Orcas are apex predators, but their diets vary widely. Some regional varieties subsist on salmon, others are legendarily fearsome hunters of sharks and marine mammals. They stalk prey in pods of up to 40 killer whales in sophisticated and ruthless ways. Disturbing footage shows them throwing themselves on beaches to grab seals or knocking floating pieces of ice methodically to dislodge their prey.

Orcas also go after dolphins, huge whales, and in at least some documented instances, injured orcas. Killer whales off the coast of California regularly rush gray whales after waiting quietly for them to move out of safe areas, disorienting mothers while attempting to separate and dine on calves. Different orcas around the world develop their own effective strategies. No matter where they hunt, they are not seriously threatened by any other creature in the ocean.

So why don’t we have a reverent fear of orcas as we do of sharks, or even of terrestrial apex predators like grizzly bears? At least partly, it seems, because orcas don’t eat people—not that they have often had the opportunity. No fatal attacks in the wild have been reported. Rare incidents of killer whales “bumping” or otherwise menacing humans seem similar to most shark attacks, with the orcas likely mistaking a person for their favored, juicier prey.

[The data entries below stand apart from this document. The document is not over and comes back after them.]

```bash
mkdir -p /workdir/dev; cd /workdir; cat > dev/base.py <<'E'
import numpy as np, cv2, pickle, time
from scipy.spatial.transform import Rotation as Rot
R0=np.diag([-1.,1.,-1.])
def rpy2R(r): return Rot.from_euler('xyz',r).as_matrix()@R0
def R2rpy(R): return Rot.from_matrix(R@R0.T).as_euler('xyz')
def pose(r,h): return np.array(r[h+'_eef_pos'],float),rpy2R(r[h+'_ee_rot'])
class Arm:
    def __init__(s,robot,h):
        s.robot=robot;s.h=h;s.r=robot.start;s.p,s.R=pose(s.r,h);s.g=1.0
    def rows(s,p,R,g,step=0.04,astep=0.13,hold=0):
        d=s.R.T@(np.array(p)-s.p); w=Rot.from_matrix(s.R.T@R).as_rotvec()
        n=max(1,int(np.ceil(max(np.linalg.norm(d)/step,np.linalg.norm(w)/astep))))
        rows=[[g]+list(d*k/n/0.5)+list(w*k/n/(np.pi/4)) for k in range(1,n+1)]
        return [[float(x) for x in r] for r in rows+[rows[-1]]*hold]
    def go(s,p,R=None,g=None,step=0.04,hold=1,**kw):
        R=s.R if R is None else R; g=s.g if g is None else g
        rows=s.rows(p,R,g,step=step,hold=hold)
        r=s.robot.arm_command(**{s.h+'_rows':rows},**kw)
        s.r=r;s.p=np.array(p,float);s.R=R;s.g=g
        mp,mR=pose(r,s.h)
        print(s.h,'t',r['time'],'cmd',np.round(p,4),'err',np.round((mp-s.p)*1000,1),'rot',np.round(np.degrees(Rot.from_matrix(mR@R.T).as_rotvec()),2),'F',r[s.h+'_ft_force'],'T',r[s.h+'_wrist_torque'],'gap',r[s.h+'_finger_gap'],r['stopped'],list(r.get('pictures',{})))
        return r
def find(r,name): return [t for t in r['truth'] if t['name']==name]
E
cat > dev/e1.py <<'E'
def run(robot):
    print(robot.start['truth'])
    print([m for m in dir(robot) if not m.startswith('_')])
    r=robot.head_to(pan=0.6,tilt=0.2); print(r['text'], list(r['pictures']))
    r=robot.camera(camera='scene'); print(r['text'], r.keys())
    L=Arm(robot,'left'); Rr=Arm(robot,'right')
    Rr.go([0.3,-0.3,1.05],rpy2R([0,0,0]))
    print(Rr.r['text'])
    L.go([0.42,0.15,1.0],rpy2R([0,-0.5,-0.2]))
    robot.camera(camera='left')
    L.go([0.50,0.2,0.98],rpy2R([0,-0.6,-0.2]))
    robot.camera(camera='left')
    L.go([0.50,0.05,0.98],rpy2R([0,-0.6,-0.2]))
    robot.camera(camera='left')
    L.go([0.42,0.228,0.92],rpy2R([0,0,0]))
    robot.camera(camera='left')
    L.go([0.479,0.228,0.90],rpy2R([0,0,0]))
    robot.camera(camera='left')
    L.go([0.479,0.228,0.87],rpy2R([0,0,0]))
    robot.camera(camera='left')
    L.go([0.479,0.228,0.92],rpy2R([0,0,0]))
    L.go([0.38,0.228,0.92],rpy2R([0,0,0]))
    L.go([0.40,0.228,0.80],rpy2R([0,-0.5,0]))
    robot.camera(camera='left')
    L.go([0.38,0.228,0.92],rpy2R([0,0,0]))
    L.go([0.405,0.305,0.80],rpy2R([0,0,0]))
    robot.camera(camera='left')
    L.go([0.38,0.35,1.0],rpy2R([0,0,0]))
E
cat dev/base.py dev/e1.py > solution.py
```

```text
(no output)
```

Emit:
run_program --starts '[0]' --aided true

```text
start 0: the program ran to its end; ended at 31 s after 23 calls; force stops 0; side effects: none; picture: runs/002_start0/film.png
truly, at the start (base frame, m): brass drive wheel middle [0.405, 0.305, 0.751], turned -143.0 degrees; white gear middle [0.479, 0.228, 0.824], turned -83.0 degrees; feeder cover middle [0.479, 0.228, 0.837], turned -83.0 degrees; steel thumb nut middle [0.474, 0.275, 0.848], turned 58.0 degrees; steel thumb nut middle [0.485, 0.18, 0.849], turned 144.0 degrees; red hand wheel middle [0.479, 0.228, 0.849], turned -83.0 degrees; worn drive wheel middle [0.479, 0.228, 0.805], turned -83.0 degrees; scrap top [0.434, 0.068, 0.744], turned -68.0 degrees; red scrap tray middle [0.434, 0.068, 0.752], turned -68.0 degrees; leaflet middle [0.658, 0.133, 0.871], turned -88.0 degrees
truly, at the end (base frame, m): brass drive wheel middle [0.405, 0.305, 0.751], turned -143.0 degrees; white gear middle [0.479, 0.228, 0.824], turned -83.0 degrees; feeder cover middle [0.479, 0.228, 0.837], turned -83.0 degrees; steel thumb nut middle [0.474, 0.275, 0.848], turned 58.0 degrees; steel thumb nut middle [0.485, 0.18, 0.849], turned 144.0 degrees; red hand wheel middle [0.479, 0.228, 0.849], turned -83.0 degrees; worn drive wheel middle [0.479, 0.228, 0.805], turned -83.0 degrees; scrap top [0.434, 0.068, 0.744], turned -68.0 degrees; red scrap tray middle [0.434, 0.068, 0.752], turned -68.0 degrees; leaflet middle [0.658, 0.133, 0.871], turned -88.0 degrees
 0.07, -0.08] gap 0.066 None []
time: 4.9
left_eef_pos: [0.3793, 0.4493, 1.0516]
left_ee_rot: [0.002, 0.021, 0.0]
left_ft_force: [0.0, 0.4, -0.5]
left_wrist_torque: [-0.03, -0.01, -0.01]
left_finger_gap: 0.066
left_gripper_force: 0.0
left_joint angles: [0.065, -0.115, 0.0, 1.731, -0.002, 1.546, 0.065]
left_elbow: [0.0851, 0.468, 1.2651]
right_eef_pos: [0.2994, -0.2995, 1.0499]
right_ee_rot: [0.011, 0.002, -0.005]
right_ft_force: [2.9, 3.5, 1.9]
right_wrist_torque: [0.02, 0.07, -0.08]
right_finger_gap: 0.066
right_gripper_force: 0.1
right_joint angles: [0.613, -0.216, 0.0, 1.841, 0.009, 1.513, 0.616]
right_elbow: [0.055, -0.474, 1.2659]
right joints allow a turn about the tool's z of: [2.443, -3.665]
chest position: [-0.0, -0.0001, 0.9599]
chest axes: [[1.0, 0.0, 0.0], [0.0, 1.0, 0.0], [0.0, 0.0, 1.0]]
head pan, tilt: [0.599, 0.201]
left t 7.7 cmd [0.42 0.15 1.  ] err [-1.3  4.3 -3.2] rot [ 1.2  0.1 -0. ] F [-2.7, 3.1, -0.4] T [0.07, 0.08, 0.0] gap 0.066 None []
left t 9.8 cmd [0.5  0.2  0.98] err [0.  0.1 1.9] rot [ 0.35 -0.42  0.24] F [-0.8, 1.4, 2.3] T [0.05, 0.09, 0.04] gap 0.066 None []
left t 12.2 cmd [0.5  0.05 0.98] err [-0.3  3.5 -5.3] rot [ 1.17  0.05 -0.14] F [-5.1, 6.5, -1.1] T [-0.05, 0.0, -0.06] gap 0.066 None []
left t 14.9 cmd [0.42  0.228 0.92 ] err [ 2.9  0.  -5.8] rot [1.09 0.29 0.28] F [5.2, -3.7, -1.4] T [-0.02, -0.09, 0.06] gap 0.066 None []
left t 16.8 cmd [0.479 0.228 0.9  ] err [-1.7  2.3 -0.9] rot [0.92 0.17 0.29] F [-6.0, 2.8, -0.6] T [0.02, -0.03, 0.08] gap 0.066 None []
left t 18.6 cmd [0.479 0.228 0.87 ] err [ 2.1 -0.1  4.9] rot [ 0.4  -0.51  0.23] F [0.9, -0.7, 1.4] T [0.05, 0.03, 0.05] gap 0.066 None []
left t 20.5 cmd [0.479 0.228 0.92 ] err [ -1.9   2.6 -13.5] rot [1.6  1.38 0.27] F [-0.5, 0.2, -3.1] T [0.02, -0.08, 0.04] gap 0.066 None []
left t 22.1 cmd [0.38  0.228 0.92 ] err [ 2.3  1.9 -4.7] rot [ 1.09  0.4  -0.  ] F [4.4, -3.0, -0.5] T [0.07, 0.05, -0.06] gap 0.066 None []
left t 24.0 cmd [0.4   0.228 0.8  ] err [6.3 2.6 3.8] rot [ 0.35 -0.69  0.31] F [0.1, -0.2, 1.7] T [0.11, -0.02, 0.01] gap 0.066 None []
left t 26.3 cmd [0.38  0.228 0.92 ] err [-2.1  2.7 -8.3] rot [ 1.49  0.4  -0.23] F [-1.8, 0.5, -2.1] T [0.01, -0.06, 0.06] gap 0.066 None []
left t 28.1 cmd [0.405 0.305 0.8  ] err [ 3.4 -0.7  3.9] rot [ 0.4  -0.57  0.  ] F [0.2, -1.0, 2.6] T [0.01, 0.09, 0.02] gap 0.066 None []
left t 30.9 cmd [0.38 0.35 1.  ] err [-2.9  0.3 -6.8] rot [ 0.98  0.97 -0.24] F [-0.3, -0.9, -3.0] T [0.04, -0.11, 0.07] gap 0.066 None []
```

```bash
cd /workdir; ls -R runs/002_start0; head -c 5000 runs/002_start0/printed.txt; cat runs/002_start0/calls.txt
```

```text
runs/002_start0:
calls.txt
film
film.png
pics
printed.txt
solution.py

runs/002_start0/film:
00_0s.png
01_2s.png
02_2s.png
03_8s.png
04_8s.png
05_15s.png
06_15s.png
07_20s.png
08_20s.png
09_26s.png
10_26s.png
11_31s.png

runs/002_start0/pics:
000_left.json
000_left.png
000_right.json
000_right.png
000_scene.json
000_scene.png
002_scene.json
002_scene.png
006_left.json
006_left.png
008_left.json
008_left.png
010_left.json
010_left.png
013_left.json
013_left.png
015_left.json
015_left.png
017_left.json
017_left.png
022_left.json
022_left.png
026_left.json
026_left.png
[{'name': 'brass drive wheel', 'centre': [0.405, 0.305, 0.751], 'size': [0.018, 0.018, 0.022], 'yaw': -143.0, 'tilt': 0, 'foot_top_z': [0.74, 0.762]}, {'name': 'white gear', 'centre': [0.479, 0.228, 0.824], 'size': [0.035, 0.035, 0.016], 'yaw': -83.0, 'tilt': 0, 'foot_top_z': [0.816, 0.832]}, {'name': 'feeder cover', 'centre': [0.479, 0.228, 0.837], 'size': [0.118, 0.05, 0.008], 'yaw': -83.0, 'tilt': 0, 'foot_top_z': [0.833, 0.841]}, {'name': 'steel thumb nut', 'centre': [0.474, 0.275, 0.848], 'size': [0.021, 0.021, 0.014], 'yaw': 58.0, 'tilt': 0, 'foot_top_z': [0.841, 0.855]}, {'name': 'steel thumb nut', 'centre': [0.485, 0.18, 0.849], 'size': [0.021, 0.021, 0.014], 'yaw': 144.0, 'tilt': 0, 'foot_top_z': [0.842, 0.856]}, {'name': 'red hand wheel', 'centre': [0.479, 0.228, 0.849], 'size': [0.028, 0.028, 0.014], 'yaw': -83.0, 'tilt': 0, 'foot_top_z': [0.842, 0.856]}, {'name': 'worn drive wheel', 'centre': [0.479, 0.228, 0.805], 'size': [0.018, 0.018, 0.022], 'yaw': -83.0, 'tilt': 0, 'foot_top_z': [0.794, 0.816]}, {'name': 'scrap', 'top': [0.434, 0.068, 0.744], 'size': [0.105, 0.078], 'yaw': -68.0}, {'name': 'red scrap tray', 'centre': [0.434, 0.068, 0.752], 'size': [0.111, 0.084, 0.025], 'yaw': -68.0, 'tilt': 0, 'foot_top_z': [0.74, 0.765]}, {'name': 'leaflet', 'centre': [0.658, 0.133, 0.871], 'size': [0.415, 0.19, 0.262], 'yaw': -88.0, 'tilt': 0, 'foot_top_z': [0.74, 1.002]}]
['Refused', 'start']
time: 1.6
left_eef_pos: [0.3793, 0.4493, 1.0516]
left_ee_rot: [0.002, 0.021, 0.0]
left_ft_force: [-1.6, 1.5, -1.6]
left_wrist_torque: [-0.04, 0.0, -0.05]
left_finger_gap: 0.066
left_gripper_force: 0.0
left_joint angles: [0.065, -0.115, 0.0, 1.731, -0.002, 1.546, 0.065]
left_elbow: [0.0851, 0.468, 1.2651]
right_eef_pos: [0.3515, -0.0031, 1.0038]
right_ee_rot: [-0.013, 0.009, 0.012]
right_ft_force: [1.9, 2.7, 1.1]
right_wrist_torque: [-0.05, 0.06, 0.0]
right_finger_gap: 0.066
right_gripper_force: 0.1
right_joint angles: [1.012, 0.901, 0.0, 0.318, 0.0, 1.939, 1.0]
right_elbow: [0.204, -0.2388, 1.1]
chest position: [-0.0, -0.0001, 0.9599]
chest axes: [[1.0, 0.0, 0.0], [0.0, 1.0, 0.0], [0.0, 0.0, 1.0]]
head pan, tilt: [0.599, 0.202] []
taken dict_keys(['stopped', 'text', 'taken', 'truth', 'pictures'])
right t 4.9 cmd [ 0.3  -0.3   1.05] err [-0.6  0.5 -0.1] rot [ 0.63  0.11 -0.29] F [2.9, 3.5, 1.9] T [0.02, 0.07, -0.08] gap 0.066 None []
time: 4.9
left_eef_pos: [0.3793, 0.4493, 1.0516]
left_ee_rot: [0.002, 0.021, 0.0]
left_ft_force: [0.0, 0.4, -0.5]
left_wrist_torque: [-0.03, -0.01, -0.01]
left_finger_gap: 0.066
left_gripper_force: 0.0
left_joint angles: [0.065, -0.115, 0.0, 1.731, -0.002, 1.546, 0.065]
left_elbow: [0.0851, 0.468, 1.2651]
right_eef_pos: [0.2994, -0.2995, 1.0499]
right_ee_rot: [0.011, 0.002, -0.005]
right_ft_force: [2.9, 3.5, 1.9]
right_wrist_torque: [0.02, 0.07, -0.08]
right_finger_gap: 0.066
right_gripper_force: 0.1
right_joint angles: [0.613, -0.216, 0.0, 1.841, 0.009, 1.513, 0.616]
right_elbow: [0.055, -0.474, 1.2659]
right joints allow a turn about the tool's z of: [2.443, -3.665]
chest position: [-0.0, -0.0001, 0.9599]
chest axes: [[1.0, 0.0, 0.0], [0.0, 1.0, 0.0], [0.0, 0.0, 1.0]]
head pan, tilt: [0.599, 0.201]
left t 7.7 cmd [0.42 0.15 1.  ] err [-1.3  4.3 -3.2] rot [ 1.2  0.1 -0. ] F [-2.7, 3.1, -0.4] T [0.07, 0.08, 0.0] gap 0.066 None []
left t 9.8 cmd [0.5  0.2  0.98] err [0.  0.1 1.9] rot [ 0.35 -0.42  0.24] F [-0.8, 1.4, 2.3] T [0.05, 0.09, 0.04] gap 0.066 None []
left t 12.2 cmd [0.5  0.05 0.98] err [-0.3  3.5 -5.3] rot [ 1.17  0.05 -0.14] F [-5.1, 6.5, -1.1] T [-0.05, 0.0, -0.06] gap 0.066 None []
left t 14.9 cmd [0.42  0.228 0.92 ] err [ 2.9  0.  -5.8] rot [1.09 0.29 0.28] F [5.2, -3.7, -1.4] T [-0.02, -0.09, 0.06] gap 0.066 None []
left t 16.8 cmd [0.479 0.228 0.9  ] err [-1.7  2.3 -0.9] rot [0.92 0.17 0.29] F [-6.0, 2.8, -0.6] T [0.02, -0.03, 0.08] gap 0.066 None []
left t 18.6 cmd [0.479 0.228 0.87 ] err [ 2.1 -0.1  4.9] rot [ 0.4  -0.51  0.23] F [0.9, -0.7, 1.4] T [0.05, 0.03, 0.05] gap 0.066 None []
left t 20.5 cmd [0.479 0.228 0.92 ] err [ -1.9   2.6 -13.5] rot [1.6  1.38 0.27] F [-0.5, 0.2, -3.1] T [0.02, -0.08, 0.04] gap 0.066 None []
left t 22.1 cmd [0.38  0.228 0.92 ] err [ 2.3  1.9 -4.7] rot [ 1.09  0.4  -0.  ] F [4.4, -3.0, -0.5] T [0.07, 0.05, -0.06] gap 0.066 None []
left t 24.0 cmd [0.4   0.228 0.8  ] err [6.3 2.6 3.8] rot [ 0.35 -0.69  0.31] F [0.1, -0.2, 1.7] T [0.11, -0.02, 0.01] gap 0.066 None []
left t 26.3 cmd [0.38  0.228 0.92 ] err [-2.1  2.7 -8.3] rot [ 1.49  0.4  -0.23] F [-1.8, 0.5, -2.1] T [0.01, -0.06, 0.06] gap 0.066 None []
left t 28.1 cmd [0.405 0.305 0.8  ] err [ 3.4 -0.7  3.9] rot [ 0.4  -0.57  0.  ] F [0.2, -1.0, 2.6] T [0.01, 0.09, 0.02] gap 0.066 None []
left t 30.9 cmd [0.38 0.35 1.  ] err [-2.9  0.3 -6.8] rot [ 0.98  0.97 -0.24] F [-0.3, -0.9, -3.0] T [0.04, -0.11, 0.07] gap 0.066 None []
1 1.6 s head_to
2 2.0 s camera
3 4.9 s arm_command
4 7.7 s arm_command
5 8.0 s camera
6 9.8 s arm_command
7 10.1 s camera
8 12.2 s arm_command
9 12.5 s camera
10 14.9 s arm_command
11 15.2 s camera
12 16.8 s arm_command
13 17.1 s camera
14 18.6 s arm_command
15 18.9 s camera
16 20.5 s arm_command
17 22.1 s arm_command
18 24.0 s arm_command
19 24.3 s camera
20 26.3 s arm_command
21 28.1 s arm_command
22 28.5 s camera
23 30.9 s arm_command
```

Captivity, of course, is another story. I detailed Brancheau’s autopsy report not to suggest orcas are generally dangerous to people but to underscore the awesome power they can wield with little effort. Tilikum, the orca who killed Brancheau and who is closely tracked in Blackfish, was also involved in killing two other people. Their autopsy reports are no less gruesome, and there have been dozens of serious injuries involving other captive orcas. And yet even in an otherwise clear-eyed movie like Blackfish, only brief glimmers of orcas as the animals they truly are break through. Otherwise it presents a familiar version of angelic, elevated creatures adulterated only by captivity and evil corporations. 

In truth, orcas’ journey in the public imagination from feared deity and indiscriminate killer to noble, fun-loving master of the sea has had dire consequences for them. SeaWorld is absolutely guilty in its disgusting exploitation of killer whales, but what about our enduring need to mythologize them? SeaWorld itself depends on this sentimental refusal to recognize the sublime, unknowable animals orcas are on their own terms. (“We’re deeply transformed by them, the killer whale is an animal that does that,” a SeaWorld official opined to the New York Times this week.) That’s one of the reasons the company has managed to dupe much of the public into believing that its trainers are not in danger—and why the movement to stop captivity for good has never really taken off.

Must we return to a reflexive state of fear and anxiety over these amazing creatures? Of course not. But the next time you see adoring footage of an airborne orca glistening against a sunset, maybe think less about the animals’ ethereal majesty than about what would happen if it landed on top of you. That’s the kind of admiration and respect killer whales really need.